500 mg, 2 kali sehari masing-masing selama 7 hari. Kesimpulan dari studi ini

adalah bahwa pada saat ini levofloxacin lebih bermanfaat dibandingkan

ciprofloxacin dalam hal waktu penurunan demam, hasil mikrobiologi dan

secara bermakna memiliki efek samping yang lebih sedikit dibandingkan

ciprofloxacin (Nelwan, 2012).

Chloramphenicol sudah sejak lama digunakan dan menjadi terapi

standar pada demam tifoid namun kekurangan dari Chloramphenicol adalah

angka kekambuhan yang tinggi (5-7%), angka terjadinya carrier juga tinggi,

dan toksis pada sumsum tulang. Azithromycin dan cefixime memiliki angka

kesembuhan klinis lebih dari 90% dengan waktu penurunan demam 5-7 hari,
21

durasi pemberiannya lama (14 hari) dan angka kekambuhan serta fecal carrier

terjadi pada kurang dari 4% (Nelwan, 2012).

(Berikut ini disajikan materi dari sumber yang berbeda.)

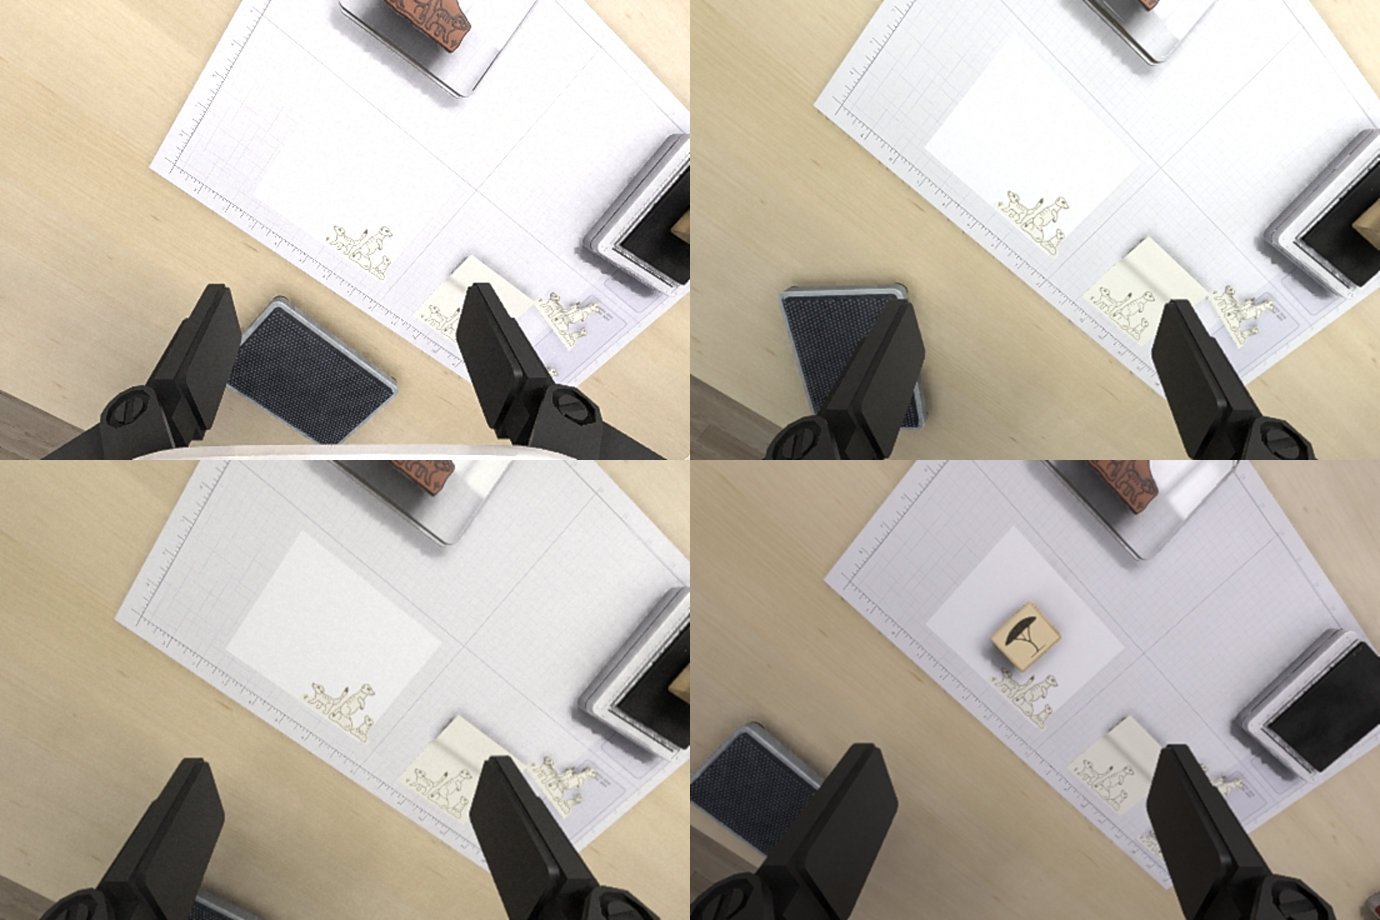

Selain pemberian antibiotik, penderita perlu istirahat total serta terapi

suportif. Yang diberikan antara lain cairan untuk mengkoreksi

ketidakseimbangan cairan dan elektrolit serta antipiretik. Nutrisi yang adekuat

melalui TPN dilanjutkan dengan diet makanan yang lembut dan mudah dicerna

secepat keadaan mengizinkan (Nelwan, 2012).

G. Komplikasi

Komplikasi yang dapat ditimbulkan dari demam tifoid adalah

(Braunwald, 2005) :

1. Komplikasi Intestinal

a) Perdarahan usus

b) Perforasi usus

c) Ileus paralitik

2. Komplikasi Ekstra Intestinal

a) Komplikasi Kardiovaskuler : kegagalan sirkulasi perifer (renjatan septik),

miokarditis, trombosis dan tromboflebitis

b) Komplikasi darah : anemia hemolitik, trombositopenia, dan /atau

Disseminated Intravascular Coagulation (DIC) dan Sindrom uremia

hemolitik

c) Komplikasi paru : Pneumonia, empiema, dan pleuritis

d) Komplikasi hepar dan kandung empedu : hepatitis dan kolesistitis

e) Komplikasi ginjal : glomerulonefritis, pielonefritis, dan perinefritis

f) Komplikasi tulang : osteomielitis, periostitis, spondilitis dan Artritis


22

g) Komplikasi Neuropsikiatrik : Delirium, meningismus, meningitis,

polineuritis

H. Prognosis

Prognosis demam tifoid bergantung dari ketepatan terapi, usia

penderita, keadaan kesehatan sebelumnya, serotip Salmonella penyebab dan

komplikasi yang ditimbulkan (Widoyono, 2008).